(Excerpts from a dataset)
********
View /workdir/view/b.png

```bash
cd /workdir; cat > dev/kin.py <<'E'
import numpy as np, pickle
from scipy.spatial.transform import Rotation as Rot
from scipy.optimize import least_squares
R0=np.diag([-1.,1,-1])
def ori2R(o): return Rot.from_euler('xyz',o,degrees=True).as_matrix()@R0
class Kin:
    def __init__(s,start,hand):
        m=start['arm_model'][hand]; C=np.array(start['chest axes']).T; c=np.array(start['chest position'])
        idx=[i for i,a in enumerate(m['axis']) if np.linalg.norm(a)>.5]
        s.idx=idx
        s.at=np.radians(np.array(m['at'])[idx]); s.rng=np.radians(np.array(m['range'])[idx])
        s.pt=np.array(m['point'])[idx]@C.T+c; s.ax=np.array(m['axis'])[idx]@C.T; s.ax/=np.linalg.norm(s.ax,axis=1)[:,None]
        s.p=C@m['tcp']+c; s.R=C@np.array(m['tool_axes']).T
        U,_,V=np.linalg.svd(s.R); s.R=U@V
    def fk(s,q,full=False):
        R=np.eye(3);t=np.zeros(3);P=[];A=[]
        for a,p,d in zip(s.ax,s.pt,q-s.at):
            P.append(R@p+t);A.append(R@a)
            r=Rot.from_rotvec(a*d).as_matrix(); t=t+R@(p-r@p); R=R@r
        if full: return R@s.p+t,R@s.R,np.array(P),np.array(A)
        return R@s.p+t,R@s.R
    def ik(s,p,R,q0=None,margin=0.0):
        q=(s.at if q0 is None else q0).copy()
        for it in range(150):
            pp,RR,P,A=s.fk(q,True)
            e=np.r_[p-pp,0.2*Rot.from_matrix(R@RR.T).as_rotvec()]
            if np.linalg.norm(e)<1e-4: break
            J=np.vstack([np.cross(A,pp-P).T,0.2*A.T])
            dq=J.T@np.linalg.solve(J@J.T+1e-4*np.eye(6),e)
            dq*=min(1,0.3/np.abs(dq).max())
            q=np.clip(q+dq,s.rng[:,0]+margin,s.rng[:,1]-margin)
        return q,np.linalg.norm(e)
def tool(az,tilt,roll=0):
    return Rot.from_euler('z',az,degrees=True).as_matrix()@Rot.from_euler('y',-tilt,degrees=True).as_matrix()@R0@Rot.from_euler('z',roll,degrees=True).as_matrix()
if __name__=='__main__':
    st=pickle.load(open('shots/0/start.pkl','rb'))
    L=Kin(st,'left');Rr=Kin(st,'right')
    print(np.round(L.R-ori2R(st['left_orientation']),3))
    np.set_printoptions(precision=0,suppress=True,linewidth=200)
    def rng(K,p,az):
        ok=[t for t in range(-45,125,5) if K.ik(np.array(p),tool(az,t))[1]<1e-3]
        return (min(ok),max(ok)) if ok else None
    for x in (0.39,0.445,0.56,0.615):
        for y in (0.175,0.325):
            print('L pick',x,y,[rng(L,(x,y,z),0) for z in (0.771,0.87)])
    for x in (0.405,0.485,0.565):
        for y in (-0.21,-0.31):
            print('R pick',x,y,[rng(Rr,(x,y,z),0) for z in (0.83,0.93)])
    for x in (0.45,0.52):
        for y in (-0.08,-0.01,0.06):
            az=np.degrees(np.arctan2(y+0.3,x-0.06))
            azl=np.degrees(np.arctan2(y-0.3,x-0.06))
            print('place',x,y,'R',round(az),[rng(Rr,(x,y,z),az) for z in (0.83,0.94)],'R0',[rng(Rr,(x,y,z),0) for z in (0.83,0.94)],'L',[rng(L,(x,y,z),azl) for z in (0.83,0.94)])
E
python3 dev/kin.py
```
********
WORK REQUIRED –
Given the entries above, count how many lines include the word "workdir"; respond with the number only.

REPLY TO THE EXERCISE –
2